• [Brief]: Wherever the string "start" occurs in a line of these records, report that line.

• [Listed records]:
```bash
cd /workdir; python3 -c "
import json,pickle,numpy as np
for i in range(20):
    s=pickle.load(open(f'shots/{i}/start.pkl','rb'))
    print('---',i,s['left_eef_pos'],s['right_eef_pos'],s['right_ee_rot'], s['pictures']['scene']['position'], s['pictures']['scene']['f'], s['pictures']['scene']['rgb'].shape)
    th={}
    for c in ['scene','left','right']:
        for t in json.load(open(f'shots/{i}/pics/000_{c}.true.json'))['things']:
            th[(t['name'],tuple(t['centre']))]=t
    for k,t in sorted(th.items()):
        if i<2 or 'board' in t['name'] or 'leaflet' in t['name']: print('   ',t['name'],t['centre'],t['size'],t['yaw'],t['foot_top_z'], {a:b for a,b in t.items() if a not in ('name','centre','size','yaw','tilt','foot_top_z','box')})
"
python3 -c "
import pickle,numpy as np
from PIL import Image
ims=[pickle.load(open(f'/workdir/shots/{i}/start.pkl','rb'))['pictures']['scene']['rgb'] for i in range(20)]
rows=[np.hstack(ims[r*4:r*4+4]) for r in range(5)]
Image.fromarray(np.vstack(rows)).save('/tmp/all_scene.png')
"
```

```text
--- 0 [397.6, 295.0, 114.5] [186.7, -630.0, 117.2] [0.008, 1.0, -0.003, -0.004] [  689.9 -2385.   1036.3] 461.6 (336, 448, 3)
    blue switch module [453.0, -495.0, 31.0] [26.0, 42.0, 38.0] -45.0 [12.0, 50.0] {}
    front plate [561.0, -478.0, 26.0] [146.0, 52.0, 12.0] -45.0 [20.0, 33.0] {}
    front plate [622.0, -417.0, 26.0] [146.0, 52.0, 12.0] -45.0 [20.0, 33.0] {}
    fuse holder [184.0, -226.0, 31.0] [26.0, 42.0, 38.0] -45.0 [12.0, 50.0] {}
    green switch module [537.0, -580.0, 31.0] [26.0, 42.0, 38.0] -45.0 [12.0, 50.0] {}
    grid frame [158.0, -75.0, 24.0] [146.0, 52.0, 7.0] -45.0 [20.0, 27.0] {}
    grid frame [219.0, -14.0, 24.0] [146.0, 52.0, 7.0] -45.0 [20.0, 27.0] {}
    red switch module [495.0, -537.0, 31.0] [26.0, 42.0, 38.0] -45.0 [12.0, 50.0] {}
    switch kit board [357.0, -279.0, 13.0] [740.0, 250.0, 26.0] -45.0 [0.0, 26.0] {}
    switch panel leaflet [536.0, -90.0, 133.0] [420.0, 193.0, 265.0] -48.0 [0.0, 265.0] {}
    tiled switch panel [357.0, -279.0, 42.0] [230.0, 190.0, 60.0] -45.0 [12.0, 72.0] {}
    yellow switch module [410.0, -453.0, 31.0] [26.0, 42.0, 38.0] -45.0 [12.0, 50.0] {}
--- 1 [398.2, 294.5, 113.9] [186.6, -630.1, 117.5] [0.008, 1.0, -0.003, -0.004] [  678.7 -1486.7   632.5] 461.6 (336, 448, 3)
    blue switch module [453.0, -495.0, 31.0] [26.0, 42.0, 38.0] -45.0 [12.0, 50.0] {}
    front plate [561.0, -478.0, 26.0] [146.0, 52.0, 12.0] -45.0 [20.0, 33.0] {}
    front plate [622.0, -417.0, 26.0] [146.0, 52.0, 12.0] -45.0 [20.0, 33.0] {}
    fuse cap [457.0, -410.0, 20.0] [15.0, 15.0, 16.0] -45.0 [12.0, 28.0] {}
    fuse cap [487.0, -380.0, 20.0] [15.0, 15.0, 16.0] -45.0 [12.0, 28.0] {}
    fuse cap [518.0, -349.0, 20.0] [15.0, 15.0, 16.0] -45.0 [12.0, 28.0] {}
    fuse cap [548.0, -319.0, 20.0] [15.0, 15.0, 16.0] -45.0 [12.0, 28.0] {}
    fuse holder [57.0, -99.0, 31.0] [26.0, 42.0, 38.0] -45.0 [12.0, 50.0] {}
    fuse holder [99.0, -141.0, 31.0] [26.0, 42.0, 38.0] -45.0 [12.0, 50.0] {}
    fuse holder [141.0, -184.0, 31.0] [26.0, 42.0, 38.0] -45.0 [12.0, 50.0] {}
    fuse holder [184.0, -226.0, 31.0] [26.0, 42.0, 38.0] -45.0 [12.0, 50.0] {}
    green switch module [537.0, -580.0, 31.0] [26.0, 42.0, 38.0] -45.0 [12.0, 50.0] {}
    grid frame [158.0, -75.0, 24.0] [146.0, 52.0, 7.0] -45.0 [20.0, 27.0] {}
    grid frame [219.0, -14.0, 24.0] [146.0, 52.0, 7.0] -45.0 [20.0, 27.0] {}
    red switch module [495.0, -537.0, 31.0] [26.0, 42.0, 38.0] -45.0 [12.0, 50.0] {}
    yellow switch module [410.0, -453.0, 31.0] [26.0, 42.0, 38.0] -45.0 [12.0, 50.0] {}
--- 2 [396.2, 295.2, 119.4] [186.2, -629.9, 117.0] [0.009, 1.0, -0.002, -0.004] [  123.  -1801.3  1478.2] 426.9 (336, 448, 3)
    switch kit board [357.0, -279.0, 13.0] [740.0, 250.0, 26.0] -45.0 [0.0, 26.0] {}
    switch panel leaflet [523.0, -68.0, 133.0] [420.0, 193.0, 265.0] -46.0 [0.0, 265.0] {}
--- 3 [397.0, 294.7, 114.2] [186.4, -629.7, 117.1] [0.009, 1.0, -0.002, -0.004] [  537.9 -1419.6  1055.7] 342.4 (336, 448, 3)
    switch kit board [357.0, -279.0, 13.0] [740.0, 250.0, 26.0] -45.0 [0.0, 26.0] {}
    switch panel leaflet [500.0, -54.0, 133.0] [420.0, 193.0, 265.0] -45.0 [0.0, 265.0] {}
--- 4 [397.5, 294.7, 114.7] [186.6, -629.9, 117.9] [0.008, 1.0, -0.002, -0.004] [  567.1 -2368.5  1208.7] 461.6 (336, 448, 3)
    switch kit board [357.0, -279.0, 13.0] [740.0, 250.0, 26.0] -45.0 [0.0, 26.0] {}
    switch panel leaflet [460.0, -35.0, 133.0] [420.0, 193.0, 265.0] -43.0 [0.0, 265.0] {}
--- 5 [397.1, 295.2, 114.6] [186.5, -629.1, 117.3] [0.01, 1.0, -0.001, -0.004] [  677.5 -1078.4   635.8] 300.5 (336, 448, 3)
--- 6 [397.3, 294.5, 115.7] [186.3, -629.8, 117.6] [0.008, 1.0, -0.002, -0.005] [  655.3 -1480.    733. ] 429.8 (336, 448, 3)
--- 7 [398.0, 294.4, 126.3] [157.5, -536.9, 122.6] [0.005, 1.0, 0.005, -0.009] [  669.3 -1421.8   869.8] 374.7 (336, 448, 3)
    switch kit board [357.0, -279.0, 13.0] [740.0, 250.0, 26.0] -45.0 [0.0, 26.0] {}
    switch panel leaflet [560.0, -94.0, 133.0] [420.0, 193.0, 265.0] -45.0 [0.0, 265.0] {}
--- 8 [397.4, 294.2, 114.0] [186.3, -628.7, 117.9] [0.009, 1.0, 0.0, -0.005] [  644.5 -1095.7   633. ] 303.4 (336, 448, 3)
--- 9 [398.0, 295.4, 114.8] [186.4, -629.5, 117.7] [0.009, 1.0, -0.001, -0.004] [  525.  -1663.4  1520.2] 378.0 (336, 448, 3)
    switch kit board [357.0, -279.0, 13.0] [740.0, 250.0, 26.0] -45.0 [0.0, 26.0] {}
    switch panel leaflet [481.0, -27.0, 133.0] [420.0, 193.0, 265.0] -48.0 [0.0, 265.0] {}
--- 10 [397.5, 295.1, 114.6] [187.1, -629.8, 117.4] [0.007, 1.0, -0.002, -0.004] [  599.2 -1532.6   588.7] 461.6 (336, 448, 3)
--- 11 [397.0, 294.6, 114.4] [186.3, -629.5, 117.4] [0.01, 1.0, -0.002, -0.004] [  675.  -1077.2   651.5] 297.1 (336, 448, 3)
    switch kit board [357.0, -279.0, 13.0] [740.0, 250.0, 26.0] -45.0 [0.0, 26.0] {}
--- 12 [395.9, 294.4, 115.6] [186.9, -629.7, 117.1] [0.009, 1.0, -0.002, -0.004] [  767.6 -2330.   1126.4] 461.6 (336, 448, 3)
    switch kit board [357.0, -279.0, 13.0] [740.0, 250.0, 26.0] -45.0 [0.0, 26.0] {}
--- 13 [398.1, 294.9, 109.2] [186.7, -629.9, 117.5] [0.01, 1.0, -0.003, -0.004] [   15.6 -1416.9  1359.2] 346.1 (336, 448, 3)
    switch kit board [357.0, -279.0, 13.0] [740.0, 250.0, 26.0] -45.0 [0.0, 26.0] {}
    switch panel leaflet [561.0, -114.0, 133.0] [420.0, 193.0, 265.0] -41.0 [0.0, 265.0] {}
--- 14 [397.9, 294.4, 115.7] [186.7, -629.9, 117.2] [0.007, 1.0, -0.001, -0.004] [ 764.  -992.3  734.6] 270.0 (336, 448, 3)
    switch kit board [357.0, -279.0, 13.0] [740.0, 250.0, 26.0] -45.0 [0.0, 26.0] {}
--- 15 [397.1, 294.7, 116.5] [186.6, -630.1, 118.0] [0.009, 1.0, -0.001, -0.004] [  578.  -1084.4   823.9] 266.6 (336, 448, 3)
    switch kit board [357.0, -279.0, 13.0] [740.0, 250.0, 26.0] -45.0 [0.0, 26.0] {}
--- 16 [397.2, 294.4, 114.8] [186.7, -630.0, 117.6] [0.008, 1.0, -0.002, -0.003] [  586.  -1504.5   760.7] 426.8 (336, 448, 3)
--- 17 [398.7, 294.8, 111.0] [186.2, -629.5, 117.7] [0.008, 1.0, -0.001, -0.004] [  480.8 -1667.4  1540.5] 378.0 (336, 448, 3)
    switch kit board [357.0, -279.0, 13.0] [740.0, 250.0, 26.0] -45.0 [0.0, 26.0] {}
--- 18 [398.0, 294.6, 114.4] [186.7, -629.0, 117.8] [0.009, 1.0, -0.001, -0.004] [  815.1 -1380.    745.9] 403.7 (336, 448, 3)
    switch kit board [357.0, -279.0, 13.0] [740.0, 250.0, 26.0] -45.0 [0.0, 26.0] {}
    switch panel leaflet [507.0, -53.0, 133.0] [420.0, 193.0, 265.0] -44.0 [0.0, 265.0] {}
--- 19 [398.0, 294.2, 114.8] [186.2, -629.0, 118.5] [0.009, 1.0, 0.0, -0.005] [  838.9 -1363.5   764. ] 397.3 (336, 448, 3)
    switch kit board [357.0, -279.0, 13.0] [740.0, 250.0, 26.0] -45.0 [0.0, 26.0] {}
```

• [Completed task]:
    s=pickle.load(open(f'shots/{i}/start.pkl','rb'))
ims=[pickle.load(open(f'/workdir/shots/{i}/start.pkl','rb'))['pictures']['scene']['rgb'] for i in range(20)]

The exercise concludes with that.